There will be a few days of communal grieving, outpourings of love and condolences, sympathy cards, and support. Then it is gone as quickly as it came and you’re the only one still sad. People go back to their daily lives, because they have to. Life goes on, people move on… and eventually you will, too.

10. You’ll realize who your true friends are

Every year on the anniversary of my father’s death, one friend calls me to see if I’m okay. My husband doesn’t even remember the date!  When my dad passed away, I was shocked by who I didn’t hear from and also by who did reach out. It was a great lesson in helping define true friendship.

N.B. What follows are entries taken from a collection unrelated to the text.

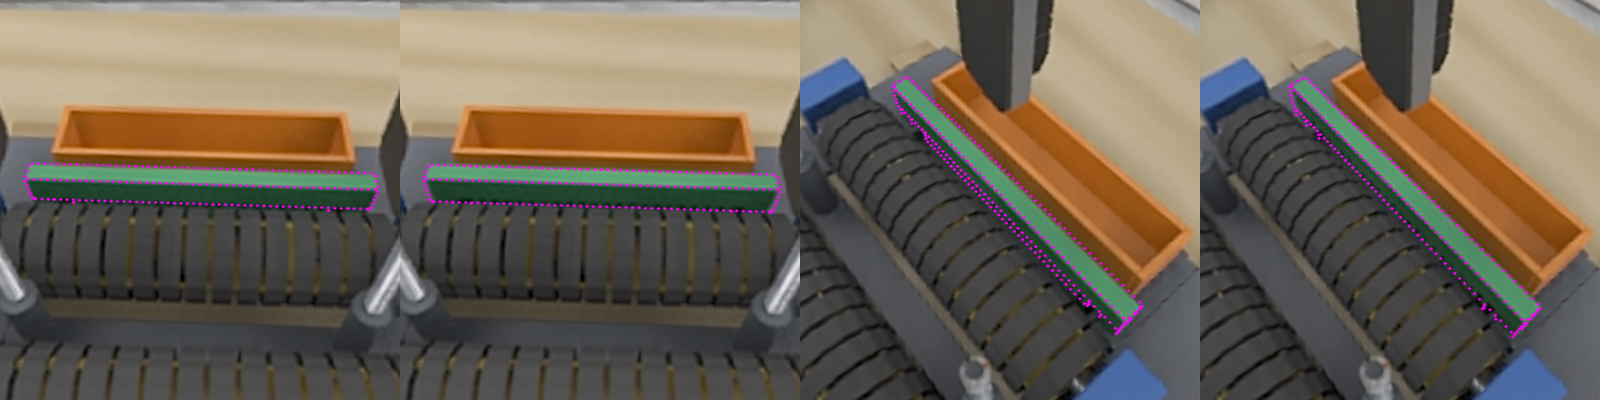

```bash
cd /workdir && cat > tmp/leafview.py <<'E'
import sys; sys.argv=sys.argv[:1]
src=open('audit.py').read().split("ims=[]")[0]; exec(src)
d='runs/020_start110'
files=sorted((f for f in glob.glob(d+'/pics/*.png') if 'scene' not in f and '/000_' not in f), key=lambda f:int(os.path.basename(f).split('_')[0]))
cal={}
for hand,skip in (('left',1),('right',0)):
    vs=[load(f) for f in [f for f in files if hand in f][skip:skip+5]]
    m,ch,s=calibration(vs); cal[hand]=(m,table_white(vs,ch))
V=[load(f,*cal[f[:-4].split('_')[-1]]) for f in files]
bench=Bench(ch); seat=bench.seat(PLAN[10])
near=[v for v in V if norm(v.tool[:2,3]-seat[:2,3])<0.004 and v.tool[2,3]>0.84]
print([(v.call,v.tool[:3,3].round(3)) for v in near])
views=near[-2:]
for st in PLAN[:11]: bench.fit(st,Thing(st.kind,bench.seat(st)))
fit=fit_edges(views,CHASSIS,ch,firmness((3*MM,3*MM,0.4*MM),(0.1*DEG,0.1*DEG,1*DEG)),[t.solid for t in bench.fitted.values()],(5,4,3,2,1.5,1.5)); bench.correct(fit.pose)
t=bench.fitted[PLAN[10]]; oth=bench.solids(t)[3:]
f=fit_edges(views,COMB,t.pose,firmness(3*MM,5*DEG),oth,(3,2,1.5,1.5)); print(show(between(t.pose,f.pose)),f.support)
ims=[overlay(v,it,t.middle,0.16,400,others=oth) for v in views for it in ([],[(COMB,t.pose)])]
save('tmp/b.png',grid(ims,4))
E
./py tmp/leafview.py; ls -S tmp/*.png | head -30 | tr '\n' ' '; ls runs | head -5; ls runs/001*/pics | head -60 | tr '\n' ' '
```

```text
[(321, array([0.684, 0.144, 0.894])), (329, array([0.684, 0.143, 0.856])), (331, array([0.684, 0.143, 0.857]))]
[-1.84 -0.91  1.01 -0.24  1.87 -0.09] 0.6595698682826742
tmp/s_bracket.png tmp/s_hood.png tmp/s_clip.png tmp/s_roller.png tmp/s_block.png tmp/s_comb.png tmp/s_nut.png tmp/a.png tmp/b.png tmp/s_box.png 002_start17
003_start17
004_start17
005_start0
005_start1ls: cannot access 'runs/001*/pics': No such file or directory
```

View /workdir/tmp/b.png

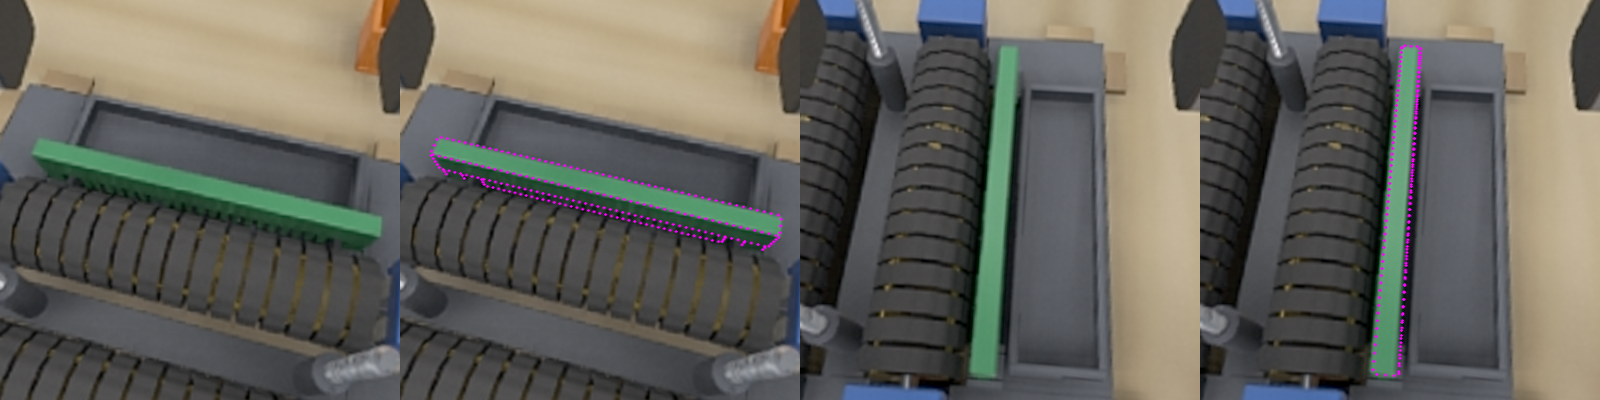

11. Death may become a major anxiety/obsession

A few months after my dad passed, I became obsessed with dying. I barely wanted to leave the house, I wouldn’t travel on airplanes, and I asked my then boyfriend, now husband, to check in with me constantly so I knew he was okay. Same for my mom and sister and anyone I really cared about. Turns out that what I was experiencing is a very normal delayed reaction to the loss of a loved one. So, that therapy I mentioned earlier really came in handy during this period.

12. You’ll obsess over the living parent

I now worry about my mother ALL. THE. TIME. A few years ago, she had a health scare, and while I was strong on the outside, I was flipping out on the inside. Worst-case scenarios flooded my thoughts constantly. She was fine, but I then obsessed over losing her, which I still cannot bare the thought of for so many reasons beyond the fact that she’s my only living parent. It doesn’t help that she’s in FL and I’m in NYC, so we speak once a day. If I don’t hear from her, I get nervous… So, yes, there’s still work to be done with the therapist.

I think the biggest takeaway is that everyone grieves differently. My pain is my own. Your pain is your own. What I hope this offers is some light shed on common feelings post-loss, and some hope in knowing you will get through this, and one day the tears will stop and you can think of Mom or Dad with a smile.